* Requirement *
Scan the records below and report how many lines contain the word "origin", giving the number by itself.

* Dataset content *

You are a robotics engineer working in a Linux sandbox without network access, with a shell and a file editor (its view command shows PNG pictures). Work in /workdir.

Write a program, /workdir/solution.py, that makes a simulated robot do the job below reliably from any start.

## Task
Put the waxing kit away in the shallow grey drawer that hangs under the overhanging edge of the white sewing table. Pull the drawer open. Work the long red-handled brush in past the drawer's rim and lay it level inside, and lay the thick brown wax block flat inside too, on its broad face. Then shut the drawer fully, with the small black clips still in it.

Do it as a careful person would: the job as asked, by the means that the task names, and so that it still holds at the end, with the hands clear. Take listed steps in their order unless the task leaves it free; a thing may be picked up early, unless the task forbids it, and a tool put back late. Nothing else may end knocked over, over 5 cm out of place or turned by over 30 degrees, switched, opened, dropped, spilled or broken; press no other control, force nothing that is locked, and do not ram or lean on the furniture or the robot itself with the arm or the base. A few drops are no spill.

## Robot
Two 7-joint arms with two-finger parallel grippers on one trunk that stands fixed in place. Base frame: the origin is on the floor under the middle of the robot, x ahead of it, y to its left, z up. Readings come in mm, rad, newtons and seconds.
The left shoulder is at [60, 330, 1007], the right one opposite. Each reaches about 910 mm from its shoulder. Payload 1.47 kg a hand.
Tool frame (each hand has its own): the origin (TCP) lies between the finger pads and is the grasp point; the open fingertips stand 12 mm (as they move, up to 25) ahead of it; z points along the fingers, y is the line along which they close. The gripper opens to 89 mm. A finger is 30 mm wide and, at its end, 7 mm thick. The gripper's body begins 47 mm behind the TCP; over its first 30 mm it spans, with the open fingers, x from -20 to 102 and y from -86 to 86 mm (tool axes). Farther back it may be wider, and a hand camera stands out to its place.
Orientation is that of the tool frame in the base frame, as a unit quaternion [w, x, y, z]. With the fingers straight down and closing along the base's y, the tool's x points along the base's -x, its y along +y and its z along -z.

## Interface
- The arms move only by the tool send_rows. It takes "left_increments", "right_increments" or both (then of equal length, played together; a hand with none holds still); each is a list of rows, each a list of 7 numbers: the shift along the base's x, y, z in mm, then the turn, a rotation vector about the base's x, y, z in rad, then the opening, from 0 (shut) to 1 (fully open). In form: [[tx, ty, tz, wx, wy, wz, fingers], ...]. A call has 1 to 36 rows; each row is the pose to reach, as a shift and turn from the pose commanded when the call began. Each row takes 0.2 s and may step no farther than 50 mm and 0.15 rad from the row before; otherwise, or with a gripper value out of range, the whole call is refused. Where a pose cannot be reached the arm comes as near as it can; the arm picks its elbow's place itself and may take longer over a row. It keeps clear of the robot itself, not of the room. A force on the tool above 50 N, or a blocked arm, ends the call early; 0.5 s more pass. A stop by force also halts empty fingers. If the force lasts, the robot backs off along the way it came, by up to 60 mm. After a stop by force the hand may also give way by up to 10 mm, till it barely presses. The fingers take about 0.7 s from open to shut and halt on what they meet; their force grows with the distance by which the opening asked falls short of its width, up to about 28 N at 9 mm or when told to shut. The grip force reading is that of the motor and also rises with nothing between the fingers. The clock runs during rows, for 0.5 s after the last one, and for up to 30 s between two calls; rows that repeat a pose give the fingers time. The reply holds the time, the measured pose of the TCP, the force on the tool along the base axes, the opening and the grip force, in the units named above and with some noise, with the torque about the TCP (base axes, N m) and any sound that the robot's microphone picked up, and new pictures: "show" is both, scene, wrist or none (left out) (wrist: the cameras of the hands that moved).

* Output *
2